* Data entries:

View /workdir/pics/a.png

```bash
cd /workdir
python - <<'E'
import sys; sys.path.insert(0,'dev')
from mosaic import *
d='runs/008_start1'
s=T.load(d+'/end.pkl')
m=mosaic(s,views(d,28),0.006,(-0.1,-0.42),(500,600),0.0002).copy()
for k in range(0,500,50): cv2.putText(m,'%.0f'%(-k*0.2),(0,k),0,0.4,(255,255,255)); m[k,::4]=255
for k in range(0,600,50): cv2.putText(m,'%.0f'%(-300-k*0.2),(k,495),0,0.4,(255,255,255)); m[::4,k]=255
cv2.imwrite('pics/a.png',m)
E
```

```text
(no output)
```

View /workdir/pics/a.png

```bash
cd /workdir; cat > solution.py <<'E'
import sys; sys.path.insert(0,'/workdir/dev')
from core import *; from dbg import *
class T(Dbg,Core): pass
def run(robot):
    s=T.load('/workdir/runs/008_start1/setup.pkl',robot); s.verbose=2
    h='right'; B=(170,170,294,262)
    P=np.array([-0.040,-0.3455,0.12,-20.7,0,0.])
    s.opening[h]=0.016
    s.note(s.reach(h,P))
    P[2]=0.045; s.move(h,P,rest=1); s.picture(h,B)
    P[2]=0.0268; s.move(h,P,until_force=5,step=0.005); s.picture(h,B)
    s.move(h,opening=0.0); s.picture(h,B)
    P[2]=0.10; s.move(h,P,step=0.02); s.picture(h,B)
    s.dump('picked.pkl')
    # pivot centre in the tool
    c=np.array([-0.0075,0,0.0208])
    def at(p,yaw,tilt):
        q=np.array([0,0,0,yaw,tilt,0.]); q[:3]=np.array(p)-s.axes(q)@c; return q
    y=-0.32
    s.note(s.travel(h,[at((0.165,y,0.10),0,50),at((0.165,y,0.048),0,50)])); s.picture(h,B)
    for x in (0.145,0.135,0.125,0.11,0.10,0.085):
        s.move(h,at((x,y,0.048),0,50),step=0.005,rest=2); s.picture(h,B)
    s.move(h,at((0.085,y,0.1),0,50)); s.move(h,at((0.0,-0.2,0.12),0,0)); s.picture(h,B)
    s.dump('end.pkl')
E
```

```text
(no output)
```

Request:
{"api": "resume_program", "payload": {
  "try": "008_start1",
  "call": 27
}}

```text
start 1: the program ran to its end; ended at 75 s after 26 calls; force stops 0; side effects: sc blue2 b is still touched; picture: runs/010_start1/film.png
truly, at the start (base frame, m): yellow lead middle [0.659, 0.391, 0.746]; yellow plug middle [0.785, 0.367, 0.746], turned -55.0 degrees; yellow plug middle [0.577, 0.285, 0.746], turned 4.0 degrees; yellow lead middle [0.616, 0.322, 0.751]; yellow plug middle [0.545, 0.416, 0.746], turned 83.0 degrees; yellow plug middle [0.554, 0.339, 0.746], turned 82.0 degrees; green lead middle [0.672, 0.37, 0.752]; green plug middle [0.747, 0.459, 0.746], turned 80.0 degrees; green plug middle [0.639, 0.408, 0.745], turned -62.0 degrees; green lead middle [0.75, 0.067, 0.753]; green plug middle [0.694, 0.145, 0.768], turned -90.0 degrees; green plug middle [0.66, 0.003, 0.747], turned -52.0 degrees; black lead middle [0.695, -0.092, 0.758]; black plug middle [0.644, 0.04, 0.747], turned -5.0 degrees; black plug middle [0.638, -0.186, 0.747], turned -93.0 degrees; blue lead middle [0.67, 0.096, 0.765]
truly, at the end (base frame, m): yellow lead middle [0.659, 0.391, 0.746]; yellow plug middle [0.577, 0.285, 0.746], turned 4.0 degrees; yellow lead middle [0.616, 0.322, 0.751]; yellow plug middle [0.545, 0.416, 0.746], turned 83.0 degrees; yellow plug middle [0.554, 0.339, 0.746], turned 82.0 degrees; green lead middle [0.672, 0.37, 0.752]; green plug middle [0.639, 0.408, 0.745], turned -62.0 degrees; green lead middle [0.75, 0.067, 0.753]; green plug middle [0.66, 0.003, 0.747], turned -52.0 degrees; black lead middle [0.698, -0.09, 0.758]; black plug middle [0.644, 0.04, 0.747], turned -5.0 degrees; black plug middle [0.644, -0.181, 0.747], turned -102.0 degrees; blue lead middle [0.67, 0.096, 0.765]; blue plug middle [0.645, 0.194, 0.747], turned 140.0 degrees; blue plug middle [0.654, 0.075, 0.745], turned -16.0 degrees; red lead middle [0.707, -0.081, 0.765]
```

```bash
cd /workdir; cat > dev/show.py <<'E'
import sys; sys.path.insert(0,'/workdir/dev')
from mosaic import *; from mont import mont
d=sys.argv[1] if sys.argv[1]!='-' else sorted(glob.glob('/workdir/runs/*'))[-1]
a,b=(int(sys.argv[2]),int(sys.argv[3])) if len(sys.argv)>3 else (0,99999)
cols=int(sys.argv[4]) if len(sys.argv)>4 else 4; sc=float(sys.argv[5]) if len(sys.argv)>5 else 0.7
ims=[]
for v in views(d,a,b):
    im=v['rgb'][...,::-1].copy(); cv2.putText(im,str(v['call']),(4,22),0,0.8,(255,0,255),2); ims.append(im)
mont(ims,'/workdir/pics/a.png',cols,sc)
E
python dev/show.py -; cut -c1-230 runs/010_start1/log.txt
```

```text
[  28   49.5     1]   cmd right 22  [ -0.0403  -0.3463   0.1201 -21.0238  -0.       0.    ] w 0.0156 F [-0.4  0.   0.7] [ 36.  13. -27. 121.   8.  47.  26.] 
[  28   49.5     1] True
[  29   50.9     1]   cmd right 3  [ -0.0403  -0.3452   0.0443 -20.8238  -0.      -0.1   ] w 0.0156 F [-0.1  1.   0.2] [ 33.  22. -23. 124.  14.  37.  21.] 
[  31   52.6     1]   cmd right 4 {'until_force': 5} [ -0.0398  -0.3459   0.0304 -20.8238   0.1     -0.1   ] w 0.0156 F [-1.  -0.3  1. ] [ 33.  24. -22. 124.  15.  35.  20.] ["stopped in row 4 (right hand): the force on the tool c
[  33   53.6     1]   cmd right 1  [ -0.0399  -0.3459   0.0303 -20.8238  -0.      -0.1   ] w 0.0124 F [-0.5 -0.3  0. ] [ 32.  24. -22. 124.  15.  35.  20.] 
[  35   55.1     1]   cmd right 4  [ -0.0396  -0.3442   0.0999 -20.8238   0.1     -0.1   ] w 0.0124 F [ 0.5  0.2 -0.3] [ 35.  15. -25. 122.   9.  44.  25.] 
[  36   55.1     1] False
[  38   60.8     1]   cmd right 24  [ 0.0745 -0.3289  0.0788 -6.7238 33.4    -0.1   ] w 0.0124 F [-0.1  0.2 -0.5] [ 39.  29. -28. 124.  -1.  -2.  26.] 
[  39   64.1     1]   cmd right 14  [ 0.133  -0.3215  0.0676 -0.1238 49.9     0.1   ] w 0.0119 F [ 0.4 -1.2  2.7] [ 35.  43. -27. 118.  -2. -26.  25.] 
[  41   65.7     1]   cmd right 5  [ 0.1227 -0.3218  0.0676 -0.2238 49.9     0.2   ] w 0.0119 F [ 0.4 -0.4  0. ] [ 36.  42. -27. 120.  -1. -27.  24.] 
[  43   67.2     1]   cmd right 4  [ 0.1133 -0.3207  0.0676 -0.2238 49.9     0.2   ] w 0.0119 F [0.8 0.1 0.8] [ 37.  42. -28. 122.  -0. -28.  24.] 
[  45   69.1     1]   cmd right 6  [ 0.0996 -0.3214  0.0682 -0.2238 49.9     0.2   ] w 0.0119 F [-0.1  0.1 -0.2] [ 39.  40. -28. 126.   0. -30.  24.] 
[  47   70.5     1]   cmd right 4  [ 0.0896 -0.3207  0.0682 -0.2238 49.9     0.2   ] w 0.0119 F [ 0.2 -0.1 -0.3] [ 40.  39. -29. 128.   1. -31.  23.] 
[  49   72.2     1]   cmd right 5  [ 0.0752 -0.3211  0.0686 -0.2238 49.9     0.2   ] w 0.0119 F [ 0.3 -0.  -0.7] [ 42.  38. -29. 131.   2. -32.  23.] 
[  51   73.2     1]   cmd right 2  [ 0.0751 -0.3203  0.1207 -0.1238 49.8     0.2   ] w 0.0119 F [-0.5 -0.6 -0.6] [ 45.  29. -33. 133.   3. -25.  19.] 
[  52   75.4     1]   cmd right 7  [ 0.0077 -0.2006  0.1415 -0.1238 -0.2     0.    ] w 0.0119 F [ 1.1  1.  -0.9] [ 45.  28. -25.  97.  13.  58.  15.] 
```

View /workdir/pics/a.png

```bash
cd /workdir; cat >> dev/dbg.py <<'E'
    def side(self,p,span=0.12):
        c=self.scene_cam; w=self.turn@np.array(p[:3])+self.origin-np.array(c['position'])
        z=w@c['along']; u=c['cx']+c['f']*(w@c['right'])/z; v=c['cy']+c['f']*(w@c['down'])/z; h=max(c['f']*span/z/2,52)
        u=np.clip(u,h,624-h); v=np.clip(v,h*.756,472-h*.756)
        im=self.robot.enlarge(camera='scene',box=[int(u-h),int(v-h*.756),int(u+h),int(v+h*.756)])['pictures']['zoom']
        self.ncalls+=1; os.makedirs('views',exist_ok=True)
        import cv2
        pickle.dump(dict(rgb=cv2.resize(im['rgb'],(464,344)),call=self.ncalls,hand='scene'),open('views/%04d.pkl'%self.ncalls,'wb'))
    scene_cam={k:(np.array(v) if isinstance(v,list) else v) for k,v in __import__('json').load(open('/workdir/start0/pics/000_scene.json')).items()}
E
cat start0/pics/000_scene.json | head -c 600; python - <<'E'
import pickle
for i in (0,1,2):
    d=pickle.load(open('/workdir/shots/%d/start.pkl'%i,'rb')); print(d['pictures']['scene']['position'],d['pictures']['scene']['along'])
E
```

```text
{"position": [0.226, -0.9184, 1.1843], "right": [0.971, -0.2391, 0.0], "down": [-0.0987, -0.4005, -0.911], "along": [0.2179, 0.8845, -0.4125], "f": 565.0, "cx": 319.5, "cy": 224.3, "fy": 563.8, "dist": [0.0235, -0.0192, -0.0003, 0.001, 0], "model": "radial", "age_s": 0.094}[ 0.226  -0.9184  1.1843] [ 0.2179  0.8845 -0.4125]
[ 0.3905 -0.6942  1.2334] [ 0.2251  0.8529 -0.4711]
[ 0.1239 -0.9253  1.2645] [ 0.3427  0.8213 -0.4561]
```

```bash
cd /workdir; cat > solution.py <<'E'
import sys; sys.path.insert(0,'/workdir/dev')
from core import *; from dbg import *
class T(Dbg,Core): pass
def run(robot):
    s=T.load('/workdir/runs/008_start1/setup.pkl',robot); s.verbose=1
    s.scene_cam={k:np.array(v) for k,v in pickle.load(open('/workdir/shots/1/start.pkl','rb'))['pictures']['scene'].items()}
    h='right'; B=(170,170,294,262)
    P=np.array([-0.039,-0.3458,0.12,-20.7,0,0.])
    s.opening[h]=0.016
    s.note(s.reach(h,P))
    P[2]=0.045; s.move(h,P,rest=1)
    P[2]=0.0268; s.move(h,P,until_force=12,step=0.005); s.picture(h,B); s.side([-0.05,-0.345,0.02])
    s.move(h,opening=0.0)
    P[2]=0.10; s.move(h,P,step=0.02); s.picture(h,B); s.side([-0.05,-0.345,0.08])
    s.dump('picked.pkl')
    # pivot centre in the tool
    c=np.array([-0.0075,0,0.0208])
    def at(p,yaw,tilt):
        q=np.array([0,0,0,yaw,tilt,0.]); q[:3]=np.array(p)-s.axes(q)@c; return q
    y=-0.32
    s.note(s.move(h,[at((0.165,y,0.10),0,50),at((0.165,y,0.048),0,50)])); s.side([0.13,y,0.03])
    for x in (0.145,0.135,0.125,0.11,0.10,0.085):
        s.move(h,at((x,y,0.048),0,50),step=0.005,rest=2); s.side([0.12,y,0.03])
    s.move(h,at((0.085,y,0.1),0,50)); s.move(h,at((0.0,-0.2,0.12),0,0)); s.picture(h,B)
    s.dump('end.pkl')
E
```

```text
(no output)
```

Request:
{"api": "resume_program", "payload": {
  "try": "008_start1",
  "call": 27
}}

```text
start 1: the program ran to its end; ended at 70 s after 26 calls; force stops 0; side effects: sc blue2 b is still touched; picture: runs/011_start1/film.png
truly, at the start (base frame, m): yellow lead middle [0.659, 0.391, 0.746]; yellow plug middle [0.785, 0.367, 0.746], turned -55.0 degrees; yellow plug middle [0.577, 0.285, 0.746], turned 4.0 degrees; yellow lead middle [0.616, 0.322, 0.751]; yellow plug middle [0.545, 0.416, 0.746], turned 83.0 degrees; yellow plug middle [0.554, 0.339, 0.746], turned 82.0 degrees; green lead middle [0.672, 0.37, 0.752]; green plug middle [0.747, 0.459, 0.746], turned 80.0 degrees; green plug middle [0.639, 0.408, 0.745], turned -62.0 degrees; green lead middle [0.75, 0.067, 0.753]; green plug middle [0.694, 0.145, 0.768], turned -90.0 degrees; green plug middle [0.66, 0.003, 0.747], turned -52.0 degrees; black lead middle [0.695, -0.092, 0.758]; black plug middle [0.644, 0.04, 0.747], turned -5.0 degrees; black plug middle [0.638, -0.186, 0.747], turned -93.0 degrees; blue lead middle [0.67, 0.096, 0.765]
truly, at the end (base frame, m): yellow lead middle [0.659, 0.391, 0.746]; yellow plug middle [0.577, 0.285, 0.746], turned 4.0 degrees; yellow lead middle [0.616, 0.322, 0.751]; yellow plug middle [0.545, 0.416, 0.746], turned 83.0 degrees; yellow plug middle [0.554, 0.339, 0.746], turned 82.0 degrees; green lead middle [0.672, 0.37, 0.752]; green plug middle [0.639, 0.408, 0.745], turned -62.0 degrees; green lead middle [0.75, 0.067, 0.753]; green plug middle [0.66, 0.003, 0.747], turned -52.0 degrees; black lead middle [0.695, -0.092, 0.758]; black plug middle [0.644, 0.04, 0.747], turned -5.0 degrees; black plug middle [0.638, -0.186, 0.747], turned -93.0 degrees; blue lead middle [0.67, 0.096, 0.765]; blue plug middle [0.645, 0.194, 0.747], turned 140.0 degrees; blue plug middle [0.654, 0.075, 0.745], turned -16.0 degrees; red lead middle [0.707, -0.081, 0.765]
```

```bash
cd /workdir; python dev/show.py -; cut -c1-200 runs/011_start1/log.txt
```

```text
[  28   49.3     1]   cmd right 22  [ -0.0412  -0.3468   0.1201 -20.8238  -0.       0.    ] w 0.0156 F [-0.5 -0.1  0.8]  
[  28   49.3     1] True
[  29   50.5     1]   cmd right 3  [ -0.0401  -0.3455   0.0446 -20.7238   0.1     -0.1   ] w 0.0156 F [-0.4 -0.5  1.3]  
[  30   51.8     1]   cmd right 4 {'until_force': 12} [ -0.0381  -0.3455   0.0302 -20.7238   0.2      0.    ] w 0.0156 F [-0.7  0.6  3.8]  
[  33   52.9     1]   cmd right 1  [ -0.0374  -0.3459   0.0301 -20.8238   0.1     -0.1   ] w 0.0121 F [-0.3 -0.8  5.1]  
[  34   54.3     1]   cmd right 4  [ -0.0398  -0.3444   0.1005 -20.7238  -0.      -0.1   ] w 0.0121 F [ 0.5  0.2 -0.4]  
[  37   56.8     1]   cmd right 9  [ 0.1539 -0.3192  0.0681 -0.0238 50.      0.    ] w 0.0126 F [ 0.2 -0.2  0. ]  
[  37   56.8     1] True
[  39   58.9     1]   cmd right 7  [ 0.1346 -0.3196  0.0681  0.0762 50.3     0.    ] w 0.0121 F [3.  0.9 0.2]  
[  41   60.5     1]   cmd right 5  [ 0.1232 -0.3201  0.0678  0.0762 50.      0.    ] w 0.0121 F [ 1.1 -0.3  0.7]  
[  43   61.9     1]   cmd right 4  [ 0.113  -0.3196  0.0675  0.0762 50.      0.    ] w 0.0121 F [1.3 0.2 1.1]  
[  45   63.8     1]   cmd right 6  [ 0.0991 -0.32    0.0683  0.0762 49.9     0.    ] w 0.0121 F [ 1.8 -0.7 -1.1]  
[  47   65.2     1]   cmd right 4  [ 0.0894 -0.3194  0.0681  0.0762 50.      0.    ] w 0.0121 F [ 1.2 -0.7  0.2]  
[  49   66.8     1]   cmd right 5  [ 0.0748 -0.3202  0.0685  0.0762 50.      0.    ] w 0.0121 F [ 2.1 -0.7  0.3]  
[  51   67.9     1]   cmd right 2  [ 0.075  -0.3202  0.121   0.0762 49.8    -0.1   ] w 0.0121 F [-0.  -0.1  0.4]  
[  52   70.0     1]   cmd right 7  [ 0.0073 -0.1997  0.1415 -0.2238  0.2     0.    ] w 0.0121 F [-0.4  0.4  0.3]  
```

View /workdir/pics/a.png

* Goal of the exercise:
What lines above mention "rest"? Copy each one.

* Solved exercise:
    P[2]=0.045; s.move(h,P,rest=1); s.picture(h,B)
        s.move(h,at((x,y,0.048),0,50),step=0.005,rest=2); s.picture(h,B)
    P[2]=0.045; s.move(h,P,rest=1)
        s.move(h,at((x,y,0.048),0,50),step=0.005,rest=2); s.side([0.12,y,0.03])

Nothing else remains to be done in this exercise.